The country’s balance of payments (BOP) outlook, currently projected to remain in surplus this year and in 2025, will be revised next week to account for geopolitical risks and expected restrictive US trade policies under the incoming Trump administration, according to a central bank official.
“What I can say is there’s a lot of trade conflict going on in the global economy. A lot of protectionist actions by countries. This can affect the balance of payment outlook in the Philippines,” said BSP Senior Director Redentor Paolo M. Alegre Jr. of the Department of Economic Statistics. Alegre reviewed the third quarter and nine-month BOP on Friday, Dec. 13, but postponed announcing the revised forecasts for the BOP for 2024 and 2025 until Thursday or Friday next week.
Alegre noted another factor to consider when calculating the BOP projection is the still “unresolved geopolitical risks in the Middle East, which can also influence oil prices.”
“All these elements are being factored into our projections for the BOP next year,” he stated.
Additionally, the BSP official said that the exchange rate and the recent peso depreciation to the P58 to P59 range against the US dollar is another concern in forecasting external accounts.
“We also consider the effects of the foreign exchange in our outlook because a weaker peso means imports are more expensive for us. It can be a factor,” said Alegre.
The peso averaged P57 in the first nine months, weaker than P55.49 during the same period in 2023. In the third quarter, the peso averaged P57.25, compared to P57.80 in the second quarter.
The BSP will release its forecasts for the 2024 and 2025 BOP next week, following approval of the proposed new projections by the Monetary Board. The Board will convene on Thursday, Dec. 19, for its last policy meeting of the year, with another meeting likely to discuss the BOP projections.
Alegre stated they need more information before finalizing their BOP forecasts.
The BOP summarizes a country's economic transactions with the rest of the world over a specific period. A BOP surplus indicates that exports or inflows exceed imports or outflows, while a deficit indicates the opposite.
“We’d like to capture the latest information as much as we can to create a more comprehensive BOP outlook. We want more information incorporated in our forecasts,” he added.
The last time the BSP revised the BOP forecasts was in September this year. For 2024, the BSP anticipates the BOP surplus will settle at $2.3 billion, driven by sustained funds and capital flows, global growth, increased trade, and lower inflation. This is an increase from its previous June estimate of $1.6 billion.

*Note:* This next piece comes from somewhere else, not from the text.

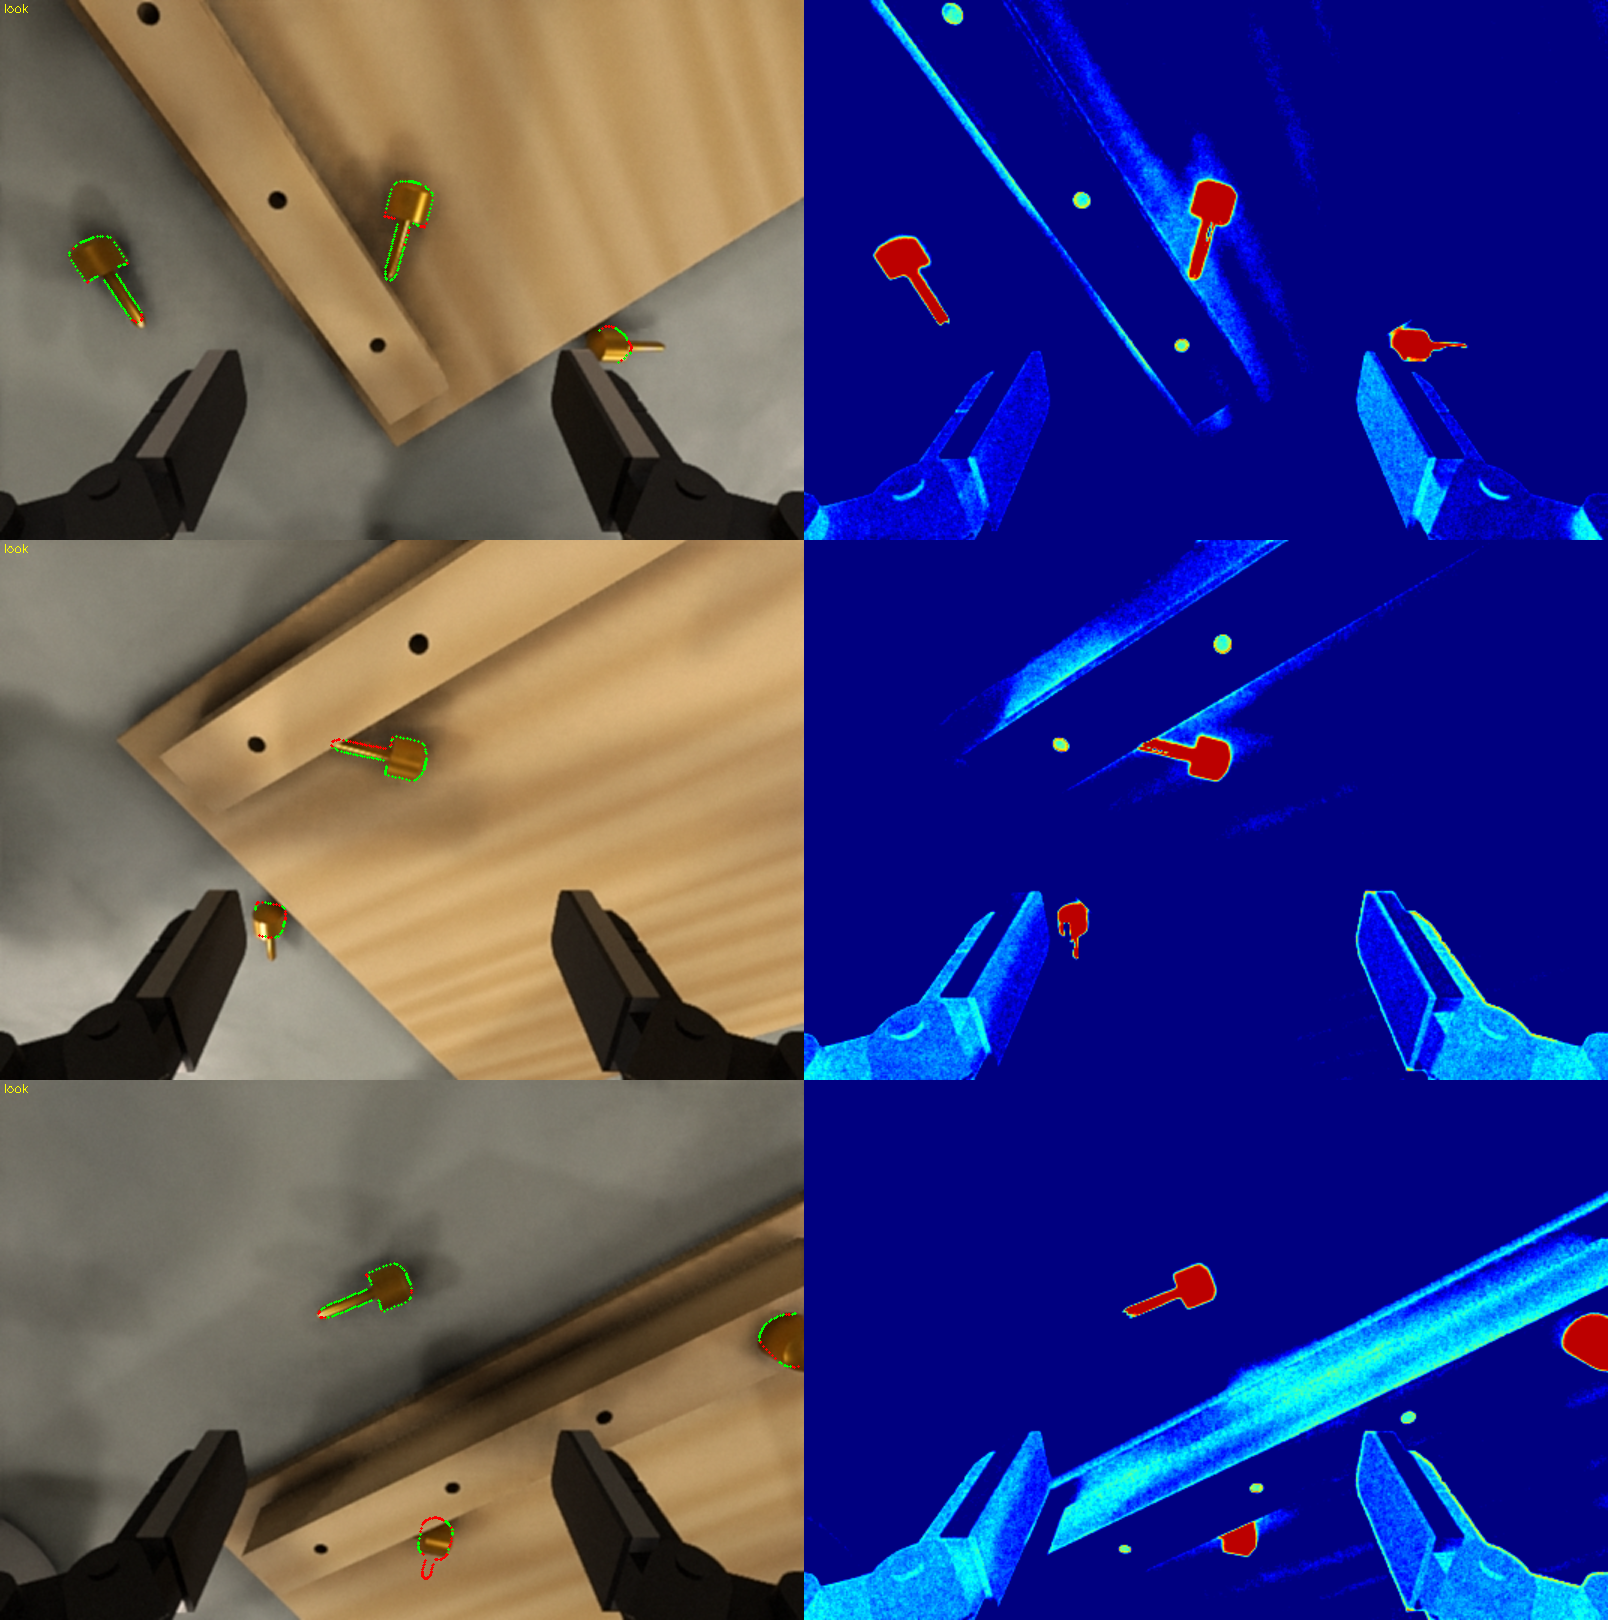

For 2025, the BOP surplus may decrease to $1.7 billion. As of the end of October this year, the Philippines’ BOP surplus stood at $4.393 billion, down from $5.117 billion at the end of September after the government settled its maturing foreign debts during that period.
Alegre presented a review of the third quarter BOP and the January to September BOP. For both periods, the BOP position showed surpluses. “The surplus was driven by net inflows in the financial account, reflecting investor confidence in the economy’s resilience despite global uncertainties,” he noted.
He also observed that the current account continues to register a deficit amid strong imports of goods to support expanding domestic economic activity. “We’re importing a lot of iron for our Build, Build, Build projects to create capacity and grow even more,” Alegre said.
The BSP also continues to maintain a healthy international reserves position that is sufficiently adequate to finance the country’s imports and debt servicing needs, he added. As of the end of November, the country’s gross international reserves amounted to $108.465 billion, lower than the $111.083 billion at the end of October.
In first three quarters of 2024, the BOP surplus was maintained due to the higher net inflows from the financial account, according to Alegre.
As of end-September, the current account deficit rose to $12.9 billion compared to $10.8 billion deficit in 2023.
The capital account, on the other hand, registered net receipts amounting to $54 million from $46 million last year while the financial account went up to $20.8 billion net inflows versus $8.2 billion net inflows in 2023.